The need for increased system bandwidth for broadband data transmission rates in telecommunications and data communications backplane systems has led to several general technical solutions. A first solution has been to increase the density of moderate speed parallel bus structures. Another solution has focused on relatively less dense, high data rate differential pair channels. These solutions have yielded still another solution--the all cable backplanes that are currently used in some data communications applications. Each of these solutions, however, suffers from bandwidth limitations imposed by conductor and printed circuit board (PCB) or cable dielectric losses.
The Shannon-Hartley Theorem provides that, for any given broadband data transmission system protocol, there is usually a linear relationship between the desired system data rate (in Gigabits/sec) and the required system 3 dB bandwidth (in Gigahertz). For example, using fiber channel protocol, the available data rate is approximately four times the 3 dB system bandwidth. It should be understood that bandwidth considerations related to attenuation are usually referenced to the so-called "3 dB bandwidth."

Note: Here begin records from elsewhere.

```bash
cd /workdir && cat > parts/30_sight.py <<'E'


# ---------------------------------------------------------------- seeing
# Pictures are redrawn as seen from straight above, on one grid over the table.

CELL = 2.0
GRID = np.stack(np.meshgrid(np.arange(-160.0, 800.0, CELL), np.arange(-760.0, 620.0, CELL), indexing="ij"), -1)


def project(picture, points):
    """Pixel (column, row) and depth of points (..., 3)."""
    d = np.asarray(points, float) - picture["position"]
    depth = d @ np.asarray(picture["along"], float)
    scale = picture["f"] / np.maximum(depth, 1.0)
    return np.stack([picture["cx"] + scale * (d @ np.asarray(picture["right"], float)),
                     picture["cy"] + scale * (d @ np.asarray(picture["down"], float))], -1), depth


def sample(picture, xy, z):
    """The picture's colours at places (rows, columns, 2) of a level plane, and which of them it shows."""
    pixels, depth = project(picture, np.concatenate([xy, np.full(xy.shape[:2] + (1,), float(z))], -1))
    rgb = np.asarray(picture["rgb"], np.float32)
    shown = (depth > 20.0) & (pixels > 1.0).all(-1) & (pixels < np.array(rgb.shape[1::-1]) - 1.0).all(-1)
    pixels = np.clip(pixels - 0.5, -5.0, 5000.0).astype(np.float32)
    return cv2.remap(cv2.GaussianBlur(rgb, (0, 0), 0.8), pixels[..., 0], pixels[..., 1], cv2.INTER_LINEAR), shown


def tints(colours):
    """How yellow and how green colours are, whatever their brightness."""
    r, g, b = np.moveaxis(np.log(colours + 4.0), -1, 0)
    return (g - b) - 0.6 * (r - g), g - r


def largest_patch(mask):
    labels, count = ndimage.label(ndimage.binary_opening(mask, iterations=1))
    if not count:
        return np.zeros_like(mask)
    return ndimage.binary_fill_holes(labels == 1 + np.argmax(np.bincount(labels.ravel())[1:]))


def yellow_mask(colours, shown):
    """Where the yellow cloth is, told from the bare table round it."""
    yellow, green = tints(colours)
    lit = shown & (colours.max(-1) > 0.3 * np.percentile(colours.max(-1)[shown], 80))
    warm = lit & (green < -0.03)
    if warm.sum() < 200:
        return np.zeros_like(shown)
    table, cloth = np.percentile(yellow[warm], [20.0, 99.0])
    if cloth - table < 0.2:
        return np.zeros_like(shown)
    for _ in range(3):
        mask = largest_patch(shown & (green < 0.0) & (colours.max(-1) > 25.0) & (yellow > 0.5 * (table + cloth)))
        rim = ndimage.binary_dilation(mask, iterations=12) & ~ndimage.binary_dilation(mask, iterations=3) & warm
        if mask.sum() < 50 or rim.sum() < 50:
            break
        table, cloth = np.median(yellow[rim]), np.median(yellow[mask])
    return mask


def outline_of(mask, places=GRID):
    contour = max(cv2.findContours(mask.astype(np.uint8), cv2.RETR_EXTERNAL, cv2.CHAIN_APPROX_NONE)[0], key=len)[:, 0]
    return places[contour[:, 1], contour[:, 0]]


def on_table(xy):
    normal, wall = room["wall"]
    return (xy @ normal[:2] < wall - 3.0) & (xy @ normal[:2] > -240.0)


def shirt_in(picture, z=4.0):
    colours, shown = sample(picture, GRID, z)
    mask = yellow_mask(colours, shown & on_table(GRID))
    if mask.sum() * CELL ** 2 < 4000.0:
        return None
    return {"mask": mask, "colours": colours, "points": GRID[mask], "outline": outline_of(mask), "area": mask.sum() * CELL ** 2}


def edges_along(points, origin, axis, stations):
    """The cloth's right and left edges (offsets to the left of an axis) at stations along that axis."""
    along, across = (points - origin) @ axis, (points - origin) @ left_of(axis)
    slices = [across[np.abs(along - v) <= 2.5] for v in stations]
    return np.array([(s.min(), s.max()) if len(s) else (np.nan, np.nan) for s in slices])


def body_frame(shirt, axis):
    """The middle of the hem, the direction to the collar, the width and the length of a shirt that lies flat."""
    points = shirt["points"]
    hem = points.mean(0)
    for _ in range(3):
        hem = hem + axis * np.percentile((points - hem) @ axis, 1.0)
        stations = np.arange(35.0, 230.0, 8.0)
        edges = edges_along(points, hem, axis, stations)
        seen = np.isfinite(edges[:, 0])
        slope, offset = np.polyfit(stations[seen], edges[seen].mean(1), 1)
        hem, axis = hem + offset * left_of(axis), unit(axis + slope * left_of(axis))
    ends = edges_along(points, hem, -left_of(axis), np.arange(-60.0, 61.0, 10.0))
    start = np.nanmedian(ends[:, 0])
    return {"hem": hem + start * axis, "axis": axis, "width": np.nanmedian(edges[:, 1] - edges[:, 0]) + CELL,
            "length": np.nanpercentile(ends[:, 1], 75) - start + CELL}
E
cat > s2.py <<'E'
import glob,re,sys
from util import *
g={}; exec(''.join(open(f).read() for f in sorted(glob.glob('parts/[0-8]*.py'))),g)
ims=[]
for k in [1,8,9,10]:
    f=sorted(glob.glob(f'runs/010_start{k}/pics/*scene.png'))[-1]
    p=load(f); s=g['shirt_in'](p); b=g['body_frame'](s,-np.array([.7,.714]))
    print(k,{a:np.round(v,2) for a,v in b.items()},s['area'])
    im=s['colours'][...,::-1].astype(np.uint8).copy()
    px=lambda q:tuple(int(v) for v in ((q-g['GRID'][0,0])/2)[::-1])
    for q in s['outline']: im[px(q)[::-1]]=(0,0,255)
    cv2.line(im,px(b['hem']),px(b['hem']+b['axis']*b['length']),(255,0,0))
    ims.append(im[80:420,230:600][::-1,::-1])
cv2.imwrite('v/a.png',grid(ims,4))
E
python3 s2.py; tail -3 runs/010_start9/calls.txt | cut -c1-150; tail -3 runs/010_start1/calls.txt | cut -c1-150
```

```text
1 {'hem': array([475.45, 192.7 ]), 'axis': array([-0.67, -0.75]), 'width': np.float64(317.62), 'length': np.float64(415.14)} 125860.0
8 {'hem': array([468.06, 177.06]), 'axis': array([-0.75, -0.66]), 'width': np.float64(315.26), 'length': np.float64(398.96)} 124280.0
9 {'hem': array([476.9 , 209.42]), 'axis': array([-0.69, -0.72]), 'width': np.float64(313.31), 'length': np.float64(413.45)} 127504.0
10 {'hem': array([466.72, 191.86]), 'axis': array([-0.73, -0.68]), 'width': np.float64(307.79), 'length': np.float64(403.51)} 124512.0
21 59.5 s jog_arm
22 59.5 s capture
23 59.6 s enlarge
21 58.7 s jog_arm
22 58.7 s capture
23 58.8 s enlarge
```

Traditional broadband data transmission with bandwidth requirements on the order of Gigahertz generally use a data modulated microwave carrier in a "pipe" waveguide as the physical data channel because such waveguides have lower attenuation than comparable cables or PCB's. This type of data channel can be thought of as a "broadband microwave modem" data transmission system in comparison to the broadband digital data transmission commonly used on PCB backplane systems. The present invention extends conventional, air-filled, rectangular waveguides to a backplane system. These waveguides are described in detail below.
Another type of microwave waveguide structure that can be used as a backplane data channel is the non-radiative dielectric (NRD) waveguide operating in the transverse electric 1,0 (TE 1,0) mode. The TE 1,0 NRD waveguide structure can be incorporated into a PCB type backplane bus system. This embodiment is also described in detail in below. Such broadband microwave modem waveguide backplane systems have superior bandwidth and bandwidth-density characteristics relative to the lowest loss conventional PCB or cable backplane systems.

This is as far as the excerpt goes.